Athens-based NGO think-tank diaNEOsis highlighted the significant poverty disparities between the wider Athens region and other Greek areas in a special analysis published today.
According to the findings of the report, poverty rates in the wider Athens area and the South Aegean were consistently lower than the national average.
As the analysis notes, changes in GDP don’t necessarily reflect the economic condition of households in a region. The data illustrates, among other things, the significant disparities between Attica and the rest of Greece, which appear to be widening over time—the difference from the national average was 13% in 2017 and more than doubled to 32% in 2022. Among other regions, only the South Aegean consistently shows a positive difference in disposable income for most of the period examined.
The authors of the analysis adopted Eurostat’s definition of poverty, “the percentage of individuals with an equivalent disposable income below 60% of the median equivalent disposable income.”
Similar trends are observed in the regions of Crete and, to a lesser extent, in Epirus and the Ionian Islands. Conversely, the regions of Eastern Macedonia and Thrace, Central Macedonia, Western Macedonia, Western Greece, and the Peloponnese have poverty rates that are persistently higher than the national average.
Income and GDP Analysis
Apart from Eurostat’s definition of poverty, the analysis uses data from the Income and Living Conditions Survey (SILC), conducted across Europe by Eurostat and in Greece by ELSTAT. This detailed survey covers many aspects of household living standards and is conducted on a rolling sample, with only ¼ of the sample replaced each year.
The analysis, covering the period from 2017 to 2022, found that “the regions of the Ionian Islands, South Aegean, Western Macedonia, and Crete appear to have been more affected, as their economic activity relies on sectors that were either hit by the pandemic (such as tourism) or influenced by other decisions, like the de-lignitization of power production affecting Western Macedonia.”
The analysis also attempts to capture the impact of the pandemic by isolating poverty rates from 2019 and 2020 and examining their deviations from the national average.
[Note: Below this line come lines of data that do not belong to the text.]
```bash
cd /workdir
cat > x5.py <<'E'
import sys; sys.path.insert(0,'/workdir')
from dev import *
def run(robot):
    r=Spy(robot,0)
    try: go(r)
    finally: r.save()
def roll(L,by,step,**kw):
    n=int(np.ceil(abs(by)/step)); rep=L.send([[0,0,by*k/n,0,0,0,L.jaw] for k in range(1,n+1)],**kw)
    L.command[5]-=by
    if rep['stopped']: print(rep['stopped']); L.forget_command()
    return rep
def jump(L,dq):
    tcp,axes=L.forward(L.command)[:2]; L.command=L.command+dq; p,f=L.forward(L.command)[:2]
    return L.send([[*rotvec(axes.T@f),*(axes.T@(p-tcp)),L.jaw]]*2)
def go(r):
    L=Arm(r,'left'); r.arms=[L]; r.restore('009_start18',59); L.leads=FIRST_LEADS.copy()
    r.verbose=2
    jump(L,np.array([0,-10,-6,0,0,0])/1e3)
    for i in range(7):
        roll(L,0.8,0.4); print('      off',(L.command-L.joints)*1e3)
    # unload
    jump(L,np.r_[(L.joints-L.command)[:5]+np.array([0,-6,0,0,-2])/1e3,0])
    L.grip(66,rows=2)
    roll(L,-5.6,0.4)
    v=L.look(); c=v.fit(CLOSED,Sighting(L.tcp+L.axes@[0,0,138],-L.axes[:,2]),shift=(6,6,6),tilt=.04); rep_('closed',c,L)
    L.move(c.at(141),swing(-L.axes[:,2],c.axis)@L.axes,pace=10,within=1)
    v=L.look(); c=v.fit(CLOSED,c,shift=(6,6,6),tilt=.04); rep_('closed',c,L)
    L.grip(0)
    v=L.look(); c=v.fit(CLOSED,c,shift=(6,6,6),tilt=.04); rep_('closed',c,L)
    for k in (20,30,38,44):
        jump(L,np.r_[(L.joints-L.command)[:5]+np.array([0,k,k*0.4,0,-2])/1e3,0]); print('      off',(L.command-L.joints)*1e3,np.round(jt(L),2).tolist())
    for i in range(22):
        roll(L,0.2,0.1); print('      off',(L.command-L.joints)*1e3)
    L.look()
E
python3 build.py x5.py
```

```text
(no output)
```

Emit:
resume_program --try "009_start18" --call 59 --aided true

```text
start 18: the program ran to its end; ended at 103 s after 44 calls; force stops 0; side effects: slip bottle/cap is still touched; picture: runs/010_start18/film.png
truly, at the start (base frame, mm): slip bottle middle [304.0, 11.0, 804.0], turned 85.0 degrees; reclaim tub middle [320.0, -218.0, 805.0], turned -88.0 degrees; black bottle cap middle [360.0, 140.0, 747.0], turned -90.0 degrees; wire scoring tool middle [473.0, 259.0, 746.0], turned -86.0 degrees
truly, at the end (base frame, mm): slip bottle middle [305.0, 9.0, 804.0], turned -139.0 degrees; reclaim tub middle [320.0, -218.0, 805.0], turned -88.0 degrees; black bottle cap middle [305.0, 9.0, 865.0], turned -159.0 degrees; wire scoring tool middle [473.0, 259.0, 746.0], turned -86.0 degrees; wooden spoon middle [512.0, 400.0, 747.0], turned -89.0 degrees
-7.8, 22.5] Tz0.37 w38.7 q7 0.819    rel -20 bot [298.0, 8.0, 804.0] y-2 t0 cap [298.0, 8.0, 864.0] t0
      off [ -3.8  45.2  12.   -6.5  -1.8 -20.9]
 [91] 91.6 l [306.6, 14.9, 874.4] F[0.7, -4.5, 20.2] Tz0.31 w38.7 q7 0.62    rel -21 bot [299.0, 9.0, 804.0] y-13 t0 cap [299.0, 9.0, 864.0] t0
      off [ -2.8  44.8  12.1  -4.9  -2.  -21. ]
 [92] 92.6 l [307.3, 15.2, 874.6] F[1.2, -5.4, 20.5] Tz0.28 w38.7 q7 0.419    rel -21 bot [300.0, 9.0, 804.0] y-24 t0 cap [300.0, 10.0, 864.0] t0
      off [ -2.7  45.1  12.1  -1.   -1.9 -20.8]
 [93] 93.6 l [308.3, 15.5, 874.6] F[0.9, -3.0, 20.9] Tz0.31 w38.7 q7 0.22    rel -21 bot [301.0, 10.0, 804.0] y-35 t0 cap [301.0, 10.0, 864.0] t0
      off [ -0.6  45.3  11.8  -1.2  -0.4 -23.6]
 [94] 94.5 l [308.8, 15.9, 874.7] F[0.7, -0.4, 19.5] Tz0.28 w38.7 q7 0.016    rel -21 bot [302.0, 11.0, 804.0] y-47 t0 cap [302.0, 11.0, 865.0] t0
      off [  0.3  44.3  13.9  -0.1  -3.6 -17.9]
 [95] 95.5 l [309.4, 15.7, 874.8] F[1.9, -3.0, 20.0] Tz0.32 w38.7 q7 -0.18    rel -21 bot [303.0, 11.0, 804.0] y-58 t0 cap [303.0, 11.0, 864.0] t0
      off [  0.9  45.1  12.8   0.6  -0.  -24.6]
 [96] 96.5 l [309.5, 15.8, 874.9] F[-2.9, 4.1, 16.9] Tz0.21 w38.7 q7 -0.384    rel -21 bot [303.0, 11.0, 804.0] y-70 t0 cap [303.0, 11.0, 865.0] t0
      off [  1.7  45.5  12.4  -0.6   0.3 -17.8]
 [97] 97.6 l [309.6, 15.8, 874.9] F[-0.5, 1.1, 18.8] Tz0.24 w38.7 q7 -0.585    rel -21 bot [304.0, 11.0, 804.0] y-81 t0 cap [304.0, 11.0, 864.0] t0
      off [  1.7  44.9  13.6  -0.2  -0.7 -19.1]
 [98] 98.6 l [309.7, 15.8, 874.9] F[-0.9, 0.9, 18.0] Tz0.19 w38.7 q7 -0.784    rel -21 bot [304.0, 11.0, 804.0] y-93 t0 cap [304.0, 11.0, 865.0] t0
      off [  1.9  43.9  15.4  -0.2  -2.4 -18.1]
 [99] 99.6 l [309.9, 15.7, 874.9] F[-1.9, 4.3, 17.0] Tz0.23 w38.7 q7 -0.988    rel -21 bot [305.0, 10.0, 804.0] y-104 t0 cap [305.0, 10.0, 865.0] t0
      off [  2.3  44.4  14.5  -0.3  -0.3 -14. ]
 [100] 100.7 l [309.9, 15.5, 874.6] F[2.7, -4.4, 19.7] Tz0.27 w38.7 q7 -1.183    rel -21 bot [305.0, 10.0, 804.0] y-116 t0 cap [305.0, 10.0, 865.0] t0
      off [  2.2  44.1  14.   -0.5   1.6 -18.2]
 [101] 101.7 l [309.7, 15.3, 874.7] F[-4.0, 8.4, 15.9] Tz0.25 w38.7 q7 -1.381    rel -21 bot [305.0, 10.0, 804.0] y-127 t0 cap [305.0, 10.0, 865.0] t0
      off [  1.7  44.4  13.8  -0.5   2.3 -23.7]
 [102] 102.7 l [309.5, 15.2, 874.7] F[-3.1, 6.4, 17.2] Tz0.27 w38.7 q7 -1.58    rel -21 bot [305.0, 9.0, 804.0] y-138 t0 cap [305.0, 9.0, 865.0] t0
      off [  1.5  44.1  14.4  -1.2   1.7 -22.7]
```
The authors observed that the impact of the pandemic on poverty was asymmetric among the country’s regions, stressing that better-off regions before the pandemic remained so in 2020, with the exception of the Ionian Islands region.
Between 2019 and 2020, the national poverty gap in Greece increased from 2.6 to 2.8. At the regional level, in 2019, this gap was smaller than the national poverty gap in 8 out of the 13 regions (with three of these regions being quite close to the national average).
The report concludes that the notable discrepancies between Attica and the other regions underscore the significant gap between the capital and the rest of Greece, both in the effects of the pandemic and more broadly. Additionally, the notable differences among regional indicators emphasize the importance of better-designed poverty alleviation policies at the regional level.